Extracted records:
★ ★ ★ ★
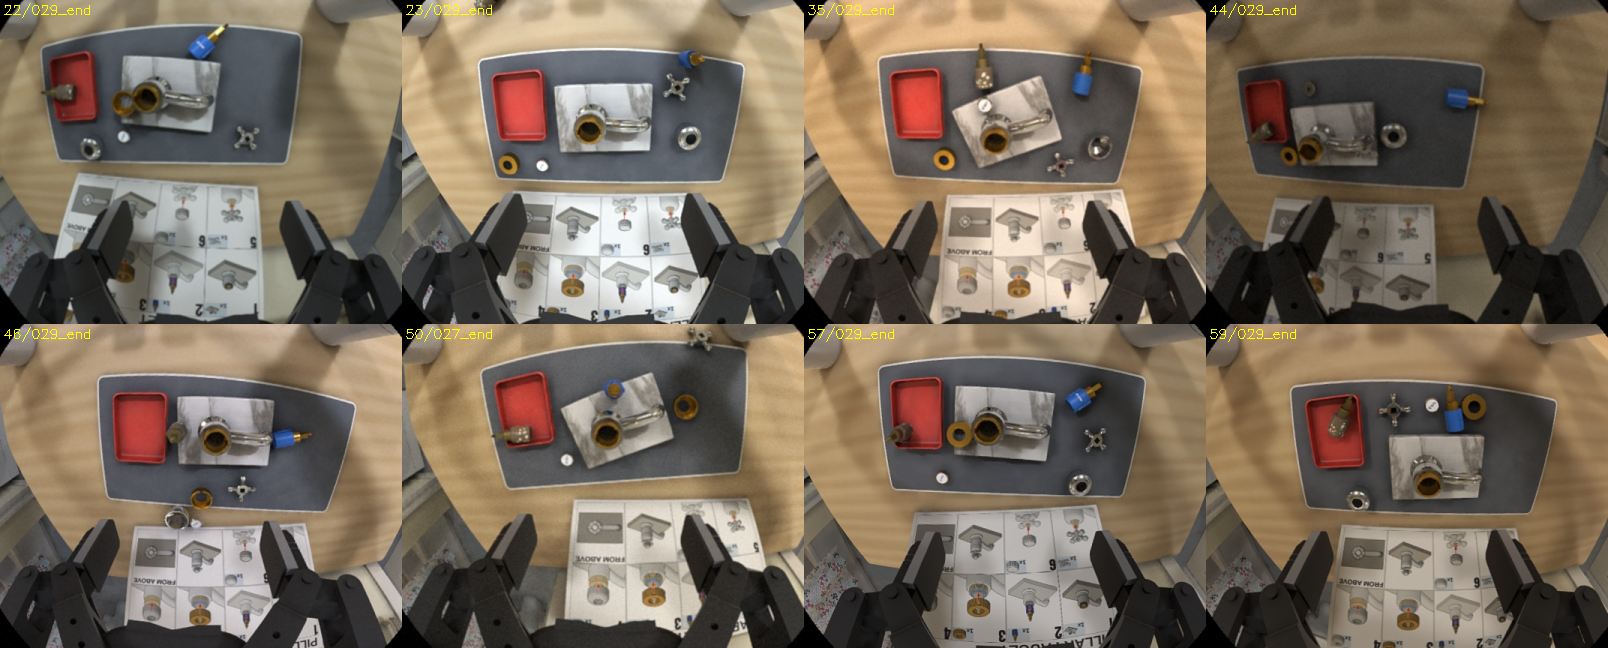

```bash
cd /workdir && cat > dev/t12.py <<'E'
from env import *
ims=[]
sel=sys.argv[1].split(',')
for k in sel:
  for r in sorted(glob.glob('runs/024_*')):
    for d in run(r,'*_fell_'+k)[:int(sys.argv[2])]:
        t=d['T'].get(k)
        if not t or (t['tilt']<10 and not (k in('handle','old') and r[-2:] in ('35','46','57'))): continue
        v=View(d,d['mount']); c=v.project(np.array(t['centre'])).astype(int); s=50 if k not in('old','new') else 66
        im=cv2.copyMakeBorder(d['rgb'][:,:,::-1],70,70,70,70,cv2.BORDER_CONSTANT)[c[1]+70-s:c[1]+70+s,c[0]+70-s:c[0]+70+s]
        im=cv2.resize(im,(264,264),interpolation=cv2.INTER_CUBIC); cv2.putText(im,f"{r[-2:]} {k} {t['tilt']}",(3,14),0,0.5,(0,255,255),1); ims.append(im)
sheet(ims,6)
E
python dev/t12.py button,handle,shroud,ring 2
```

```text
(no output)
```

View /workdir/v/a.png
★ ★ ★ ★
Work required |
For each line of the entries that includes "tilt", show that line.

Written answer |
        if not t or (t['tilt']<10 and not (k in('handle','old') and r[-2:] in ('35','46','57'))): continue
        im=cv2.resize(im,(264,264),interpolation=cv2.INTER_CUBIC); cv2.putText(im,f"{r[-2:]} {k} {t['tilt']}",(3,14),0,0.5,(0,255,255),1); ims.append(im)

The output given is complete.